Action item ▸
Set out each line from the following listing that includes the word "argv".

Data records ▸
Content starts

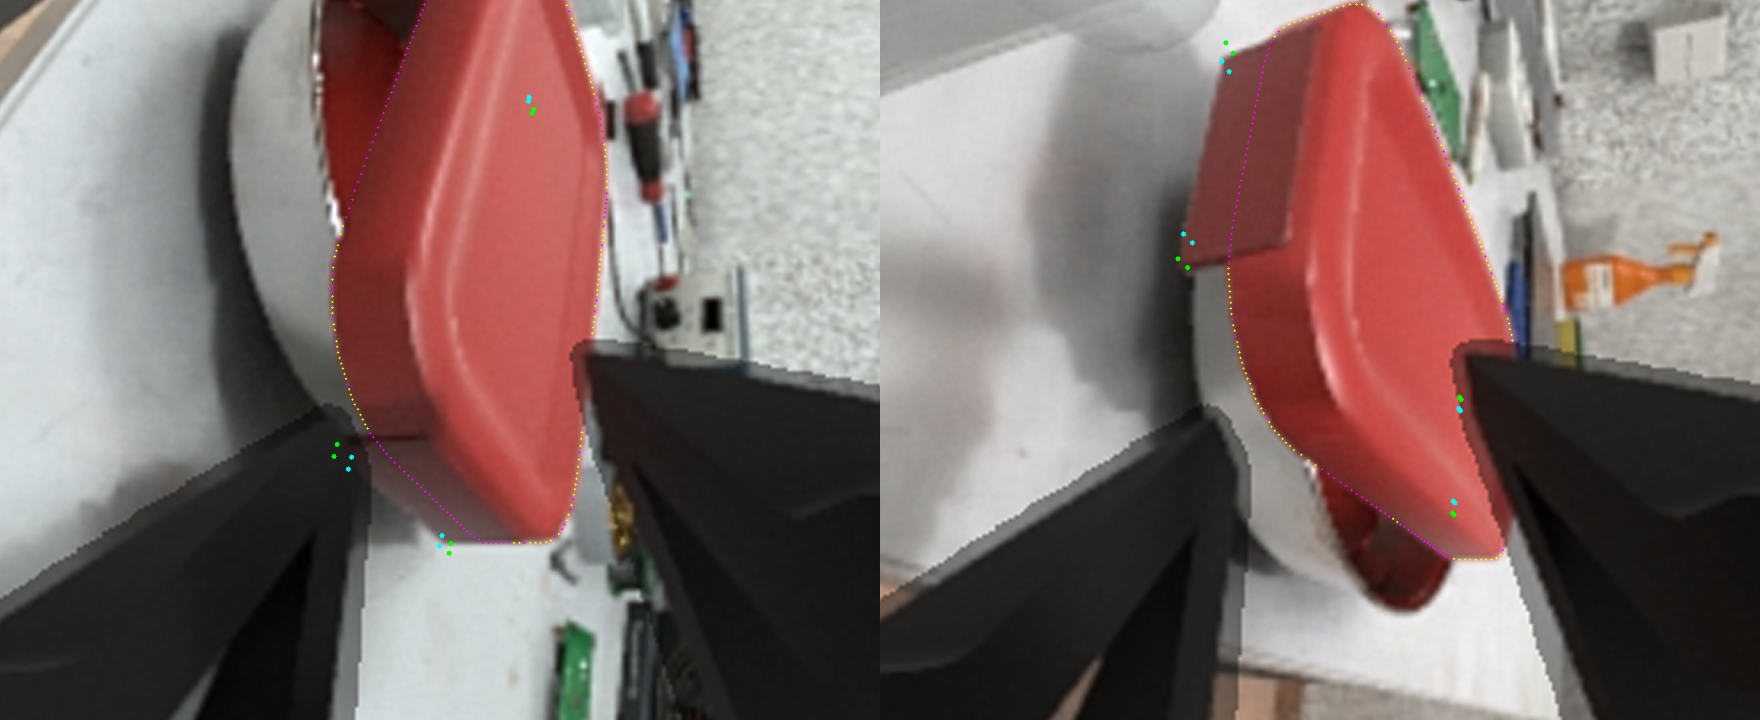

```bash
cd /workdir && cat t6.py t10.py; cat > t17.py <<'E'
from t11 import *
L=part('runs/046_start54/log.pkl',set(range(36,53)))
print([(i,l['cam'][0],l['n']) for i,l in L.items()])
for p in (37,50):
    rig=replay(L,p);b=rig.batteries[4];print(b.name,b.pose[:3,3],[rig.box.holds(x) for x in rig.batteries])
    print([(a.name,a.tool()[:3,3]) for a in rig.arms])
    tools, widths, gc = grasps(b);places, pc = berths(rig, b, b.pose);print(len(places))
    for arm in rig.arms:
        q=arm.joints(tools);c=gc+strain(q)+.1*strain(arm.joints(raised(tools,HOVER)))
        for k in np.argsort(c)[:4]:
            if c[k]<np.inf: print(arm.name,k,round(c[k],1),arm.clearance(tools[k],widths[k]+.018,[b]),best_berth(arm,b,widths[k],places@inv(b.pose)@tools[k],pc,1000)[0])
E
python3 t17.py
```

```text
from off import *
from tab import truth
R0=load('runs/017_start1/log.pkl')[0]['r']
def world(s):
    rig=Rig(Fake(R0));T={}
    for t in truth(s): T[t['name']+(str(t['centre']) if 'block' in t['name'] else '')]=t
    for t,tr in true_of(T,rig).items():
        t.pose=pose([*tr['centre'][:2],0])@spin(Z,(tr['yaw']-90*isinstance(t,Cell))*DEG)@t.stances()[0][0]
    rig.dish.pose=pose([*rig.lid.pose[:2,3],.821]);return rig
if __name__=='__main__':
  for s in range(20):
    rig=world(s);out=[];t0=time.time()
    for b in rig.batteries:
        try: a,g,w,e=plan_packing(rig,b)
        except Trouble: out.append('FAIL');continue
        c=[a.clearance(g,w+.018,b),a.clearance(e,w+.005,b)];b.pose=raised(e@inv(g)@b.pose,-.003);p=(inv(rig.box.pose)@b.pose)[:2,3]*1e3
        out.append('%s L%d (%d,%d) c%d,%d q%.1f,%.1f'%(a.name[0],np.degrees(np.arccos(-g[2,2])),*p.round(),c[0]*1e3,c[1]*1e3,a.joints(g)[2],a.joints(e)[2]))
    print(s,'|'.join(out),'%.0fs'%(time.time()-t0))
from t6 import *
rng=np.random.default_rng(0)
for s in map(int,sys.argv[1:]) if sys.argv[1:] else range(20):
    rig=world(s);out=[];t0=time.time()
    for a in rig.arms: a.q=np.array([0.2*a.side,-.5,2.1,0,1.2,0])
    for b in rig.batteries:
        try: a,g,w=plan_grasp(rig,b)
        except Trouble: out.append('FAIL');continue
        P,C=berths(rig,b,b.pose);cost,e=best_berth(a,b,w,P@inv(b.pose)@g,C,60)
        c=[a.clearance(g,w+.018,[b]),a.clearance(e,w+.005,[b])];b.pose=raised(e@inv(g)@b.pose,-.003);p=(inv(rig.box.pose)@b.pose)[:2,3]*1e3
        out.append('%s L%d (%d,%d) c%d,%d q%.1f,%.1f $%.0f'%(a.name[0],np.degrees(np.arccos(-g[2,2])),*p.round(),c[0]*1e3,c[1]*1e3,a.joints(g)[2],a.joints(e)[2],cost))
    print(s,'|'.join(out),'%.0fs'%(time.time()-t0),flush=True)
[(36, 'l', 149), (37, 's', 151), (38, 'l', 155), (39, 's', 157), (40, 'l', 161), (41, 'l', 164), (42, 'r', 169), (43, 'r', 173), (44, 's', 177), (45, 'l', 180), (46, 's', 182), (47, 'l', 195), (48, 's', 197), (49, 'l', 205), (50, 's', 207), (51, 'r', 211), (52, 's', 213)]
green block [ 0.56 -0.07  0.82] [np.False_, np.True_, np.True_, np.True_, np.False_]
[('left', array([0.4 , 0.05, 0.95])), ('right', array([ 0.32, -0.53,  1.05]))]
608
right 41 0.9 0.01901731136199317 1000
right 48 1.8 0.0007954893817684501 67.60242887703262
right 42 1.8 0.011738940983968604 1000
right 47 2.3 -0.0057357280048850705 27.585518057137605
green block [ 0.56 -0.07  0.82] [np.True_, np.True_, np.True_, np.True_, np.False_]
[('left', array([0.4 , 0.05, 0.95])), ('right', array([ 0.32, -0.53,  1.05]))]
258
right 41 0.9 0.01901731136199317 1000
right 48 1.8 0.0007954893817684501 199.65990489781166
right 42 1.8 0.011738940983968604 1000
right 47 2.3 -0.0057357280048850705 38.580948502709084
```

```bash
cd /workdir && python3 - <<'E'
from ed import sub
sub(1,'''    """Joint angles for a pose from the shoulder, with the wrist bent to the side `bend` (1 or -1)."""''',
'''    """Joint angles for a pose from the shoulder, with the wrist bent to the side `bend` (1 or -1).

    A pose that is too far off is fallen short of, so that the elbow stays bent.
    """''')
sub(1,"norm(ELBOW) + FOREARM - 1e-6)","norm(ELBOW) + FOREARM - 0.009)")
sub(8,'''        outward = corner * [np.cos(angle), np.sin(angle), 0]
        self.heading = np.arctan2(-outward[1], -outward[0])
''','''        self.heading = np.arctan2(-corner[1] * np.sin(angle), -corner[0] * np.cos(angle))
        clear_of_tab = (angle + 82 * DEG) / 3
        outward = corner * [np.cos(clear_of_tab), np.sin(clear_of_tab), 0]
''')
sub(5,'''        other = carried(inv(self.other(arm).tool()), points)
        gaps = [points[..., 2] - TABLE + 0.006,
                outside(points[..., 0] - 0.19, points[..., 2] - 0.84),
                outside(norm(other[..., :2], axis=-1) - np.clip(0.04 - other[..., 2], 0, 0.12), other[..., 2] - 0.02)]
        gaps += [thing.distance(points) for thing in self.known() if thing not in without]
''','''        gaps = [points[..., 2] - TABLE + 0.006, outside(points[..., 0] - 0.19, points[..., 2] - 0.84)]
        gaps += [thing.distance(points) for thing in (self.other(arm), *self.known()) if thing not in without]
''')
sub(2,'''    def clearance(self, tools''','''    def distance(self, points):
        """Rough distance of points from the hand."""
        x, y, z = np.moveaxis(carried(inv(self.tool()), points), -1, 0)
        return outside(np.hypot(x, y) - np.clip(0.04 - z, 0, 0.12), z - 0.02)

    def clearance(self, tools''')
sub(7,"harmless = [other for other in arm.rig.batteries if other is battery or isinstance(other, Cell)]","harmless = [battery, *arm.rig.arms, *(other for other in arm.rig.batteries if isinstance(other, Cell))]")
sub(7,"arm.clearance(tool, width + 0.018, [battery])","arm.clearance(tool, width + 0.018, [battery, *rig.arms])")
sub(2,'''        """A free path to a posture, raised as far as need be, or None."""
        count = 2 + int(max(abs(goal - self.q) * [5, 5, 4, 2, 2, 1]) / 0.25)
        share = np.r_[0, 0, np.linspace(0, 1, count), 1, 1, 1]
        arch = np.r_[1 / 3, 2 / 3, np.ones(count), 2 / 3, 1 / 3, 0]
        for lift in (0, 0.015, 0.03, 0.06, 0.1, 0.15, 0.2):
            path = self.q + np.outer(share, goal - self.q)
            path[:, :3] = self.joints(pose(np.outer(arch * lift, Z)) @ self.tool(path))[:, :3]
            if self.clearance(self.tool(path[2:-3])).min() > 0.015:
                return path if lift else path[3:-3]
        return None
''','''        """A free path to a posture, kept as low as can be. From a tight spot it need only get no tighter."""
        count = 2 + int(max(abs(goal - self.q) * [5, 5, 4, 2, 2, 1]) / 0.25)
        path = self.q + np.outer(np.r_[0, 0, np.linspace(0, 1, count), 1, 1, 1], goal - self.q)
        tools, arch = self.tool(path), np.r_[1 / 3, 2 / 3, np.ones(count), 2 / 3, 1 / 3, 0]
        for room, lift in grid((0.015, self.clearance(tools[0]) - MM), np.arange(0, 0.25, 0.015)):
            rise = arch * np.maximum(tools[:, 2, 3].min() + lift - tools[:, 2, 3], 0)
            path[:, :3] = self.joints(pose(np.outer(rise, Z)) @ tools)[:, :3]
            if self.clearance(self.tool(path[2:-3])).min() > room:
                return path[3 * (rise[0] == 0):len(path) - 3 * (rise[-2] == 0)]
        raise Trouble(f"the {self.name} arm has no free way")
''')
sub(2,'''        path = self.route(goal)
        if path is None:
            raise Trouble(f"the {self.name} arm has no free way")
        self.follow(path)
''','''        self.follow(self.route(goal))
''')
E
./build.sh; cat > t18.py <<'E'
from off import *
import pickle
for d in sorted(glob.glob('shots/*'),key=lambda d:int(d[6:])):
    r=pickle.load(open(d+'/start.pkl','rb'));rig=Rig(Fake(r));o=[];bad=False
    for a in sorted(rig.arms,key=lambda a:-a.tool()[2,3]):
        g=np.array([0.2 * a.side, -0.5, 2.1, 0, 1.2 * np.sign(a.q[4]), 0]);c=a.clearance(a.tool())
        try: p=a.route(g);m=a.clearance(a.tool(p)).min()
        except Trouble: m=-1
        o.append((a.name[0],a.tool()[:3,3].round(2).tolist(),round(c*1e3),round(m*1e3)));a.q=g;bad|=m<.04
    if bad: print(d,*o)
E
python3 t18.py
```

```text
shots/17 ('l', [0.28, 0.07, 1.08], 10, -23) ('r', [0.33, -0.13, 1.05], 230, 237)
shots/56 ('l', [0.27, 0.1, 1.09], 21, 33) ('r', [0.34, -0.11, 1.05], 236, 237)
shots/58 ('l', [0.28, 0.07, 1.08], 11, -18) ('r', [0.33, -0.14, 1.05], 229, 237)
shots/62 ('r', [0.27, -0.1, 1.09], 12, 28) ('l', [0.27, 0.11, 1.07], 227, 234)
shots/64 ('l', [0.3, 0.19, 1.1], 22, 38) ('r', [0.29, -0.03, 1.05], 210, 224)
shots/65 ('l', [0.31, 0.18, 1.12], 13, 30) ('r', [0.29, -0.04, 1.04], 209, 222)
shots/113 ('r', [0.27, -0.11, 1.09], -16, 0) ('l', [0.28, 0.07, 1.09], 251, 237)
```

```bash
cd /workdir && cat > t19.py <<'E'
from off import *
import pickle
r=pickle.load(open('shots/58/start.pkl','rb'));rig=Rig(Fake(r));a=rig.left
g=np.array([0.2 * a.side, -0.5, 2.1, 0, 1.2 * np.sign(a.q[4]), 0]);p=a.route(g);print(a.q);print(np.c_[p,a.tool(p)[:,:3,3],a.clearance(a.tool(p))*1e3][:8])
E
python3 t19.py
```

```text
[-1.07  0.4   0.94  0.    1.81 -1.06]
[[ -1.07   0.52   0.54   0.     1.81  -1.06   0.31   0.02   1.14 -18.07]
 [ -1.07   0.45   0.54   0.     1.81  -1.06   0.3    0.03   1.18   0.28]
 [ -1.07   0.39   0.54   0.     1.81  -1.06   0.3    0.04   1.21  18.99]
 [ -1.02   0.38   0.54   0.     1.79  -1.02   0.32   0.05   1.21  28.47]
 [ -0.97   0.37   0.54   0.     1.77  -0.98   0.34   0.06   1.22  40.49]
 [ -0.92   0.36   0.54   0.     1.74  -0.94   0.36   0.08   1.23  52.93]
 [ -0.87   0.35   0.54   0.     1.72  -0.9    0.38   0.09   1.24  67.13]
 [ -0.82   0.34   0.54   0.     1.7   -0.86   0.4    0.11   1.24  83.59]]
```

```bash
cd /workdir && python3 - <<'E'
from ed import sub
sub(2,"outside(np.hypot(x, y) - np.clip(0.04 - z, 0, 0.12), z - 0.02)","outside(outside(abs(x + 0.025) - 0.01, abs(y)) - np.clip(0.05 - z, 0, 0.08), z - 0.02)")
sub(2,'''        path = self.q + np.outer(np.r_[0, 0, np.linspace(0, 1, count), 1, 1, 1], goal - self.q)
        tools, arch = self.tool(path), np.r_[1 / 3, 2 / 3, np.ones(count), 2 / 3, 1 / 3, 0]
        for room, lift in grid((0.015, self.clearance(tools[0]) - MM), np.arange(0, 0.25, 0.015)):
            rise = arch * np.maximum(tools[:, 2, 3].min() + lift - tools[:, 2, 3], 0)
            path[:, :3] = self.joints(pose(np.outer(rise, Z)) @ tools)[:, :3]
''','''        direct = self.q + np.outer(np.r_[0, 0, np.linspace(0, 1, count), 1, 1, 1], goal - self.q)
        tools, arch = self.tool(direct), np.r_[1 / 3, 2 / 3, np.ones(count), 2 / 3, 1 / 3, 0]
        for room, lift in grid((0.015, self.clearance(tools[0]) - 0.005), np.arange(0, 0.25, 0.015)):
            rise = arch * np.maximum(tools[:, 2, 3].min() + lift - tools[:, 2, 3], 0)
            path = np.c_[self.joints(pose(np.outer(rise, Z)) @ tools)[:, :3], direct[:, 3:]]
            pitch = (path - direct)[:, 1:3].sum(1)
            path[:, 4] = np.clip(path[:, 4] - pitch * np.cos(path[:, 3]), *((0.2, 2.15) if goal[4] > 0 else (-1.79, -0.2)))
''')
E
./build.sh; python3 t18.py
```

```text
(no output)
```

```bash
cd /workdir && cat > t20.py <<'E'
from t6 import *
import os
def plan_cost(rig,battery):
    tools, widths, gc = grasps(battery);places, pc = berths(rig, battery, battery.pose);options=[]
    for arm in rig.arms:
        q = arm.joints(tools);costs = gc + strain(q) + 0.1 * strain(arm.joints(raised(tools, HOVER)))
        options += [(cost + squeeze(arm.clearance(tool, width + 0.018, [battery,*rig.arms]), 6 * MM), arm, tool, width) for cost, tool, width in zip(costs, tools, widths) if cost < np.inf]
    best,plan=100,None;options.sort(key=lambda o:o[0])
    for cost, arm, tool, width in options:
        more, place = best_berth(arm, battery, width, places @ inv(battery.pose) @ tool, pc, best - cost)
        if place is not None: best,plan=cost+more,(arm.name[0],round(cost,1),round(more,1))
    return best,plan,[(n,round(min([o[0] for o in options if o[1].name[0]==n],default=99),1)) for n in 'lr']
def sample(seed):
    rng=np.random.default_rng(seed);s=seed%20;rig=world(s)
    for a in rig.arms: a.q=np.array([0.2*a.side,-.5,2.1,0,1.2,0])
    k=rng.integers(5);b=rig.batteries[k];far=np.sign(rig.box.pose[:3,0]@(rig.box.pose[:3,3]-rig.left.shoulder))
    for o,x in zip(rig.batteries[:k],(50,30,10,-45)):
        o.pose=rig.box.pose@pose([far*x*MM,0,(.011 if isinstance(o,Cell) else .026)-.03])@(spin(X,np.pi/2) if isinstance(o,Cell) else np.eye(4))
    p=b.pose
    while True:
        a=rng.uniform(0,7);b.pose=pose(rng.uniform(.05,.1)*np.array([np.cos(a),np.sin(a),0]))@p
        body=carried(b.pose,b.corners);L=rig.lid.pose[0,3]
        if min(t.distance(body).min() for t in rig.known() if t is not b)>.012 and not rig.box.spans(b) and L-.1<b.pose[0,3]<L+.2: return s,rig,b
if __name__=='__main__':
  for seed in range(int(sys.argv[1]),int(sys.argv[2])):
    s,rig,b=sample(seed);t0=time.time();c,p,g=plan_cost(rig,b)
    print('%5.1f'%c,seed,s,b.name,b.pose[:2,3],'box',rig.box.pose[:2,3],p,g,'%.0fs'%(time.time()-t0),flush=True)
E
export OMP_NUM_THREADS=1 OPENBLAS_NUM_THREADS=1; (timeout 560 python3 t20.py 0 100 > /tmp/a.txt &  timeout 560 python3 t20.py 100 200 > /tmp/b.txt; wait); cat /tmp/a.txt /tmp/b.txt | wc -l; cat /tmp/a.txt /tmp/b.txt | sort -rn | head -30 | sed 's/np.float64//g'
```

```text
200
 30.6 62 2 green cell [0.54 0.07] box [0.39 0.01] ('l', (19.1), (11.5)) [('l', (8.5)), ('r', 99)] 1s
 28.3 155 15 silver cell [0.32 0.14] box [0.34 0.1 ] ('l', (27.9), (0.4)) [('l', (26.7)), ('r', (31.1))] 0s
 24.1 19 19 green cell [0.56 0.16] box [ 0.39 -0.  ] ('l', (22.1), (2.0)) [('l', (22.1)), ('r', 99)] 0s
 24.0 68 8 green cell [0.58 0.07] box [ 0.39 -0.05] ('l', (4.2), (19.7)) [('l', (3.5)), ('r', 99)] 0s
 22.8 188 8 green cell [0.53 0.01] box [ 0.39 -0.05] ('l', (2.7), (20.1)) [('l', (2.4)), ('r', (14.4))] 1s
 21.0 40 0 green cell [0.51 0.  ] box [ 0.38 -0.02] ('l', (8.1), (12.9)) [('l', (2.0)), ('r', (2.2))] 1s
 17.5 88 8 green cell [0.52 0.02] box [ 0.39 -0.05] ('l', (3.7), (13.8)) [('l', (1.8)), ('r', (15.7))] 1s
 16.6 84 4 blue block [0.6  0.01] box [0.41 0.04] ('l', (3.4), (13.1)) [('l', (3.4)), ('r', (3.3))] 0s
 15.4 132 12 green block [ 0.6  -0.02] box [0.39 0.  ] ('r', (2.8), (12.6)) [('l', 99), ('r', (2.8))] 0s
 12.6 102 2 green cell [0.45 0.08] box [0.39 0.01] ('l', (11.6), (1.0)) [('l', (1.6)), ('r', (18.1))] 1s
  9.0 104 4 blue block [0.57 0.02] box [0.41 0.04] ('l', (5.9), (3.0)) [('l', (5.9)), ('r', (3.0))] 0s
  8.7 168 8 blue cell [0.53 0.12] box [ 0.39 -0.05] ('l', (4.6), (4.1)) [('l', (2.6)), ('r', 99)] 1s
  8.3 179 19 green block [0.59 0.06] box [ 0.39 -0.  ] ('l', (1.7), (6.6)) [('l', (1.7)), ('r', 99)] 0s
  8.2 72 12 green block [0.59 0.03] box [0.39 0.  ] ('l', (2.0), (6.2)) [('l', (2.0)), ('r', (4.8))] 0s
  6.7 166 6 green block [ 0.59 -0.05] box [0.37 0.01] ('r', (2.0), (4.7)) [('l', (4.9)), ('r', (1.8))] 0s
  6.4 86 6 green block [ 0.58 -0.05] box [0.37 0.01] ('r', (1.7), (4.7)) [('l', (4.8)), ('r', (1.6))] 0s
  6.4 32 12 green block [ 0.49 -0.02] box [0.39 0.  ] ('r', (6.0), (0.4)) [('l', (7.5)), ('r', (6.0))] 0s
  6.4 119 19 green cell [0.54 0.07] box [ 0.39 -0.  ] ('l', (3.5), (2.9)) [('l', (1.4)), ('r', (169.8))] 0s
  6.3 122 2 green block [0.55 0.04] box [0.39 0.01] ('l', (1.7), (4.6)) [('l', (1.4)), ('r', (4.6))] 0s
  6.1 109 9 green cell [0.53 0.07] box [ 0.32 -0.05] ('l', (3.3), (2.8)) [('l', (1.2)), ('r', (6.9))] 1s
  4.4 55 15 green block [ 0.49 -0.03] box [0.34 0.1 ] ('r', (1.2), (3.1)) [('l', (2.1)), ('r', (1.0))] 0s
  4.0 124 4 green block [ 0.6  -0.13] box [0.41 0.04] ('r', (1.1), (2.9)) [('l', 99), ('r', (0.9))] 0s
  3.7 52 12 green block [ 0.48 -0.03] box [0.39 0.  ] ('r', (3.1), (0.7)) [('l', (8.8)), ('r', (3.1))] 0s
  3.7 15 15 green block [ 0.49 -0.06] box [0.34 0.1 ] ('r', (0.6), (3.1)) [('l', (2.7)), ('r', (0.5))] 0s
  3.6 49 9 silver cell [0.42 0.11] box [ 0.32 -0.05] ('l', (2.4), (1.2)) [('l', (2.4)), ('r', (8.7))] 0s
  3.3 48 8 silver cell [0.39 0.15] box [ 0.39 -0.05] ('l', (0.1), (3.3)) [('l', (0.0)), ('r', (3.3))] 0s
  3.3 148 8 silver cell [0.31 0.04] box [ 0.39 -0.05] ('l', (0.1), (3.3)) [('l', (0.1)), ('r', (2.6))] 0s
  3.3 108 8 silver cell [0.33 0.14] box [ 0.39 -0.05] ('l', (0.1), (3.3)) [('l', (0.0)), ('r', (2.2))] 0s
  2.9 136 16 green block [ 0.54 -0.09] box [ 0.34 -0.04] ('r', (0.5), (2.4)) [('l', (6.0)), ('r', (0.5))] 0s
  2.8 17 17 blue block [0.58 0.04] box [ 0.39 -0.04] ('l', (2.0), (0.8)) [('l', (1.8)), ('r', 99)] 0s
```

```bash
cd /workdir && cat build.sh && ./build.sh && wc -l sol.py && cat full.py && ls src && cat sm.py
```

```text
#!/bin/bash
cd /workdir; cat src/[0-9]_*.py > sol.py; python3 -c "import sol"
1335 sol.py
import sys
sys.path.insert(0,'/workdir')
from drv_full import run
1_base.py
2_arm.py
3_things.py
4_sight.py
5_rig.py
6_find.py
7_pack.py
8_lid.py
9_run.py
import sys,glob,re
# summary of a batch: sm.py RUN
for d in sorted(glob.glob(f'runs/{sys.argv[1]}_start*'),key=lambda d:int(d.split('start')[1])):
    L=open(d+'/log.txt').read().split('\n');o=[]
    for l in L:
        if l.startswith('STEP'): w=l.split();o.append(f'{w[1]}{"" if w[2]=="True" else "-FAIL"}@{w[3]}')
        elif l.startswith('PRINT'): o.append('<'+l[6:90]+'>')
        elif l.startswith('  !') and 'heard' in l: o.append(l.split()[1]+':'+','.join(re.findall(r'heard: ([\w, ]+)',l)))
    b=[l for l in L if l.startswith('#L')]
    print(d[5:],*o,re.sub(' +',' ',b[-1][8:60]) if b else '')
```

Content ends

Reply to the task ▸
for s in map(int,sys.argv[1:]) if sys.argv[1:] else range(20):
  for seed in range(int(sys.argv[1]),int(sys.argv[2])):
for d in sorted(glob.glob(f'runs/{sys.argv[1]}_start*'),key=lambda d:int(d.split('start')[1])):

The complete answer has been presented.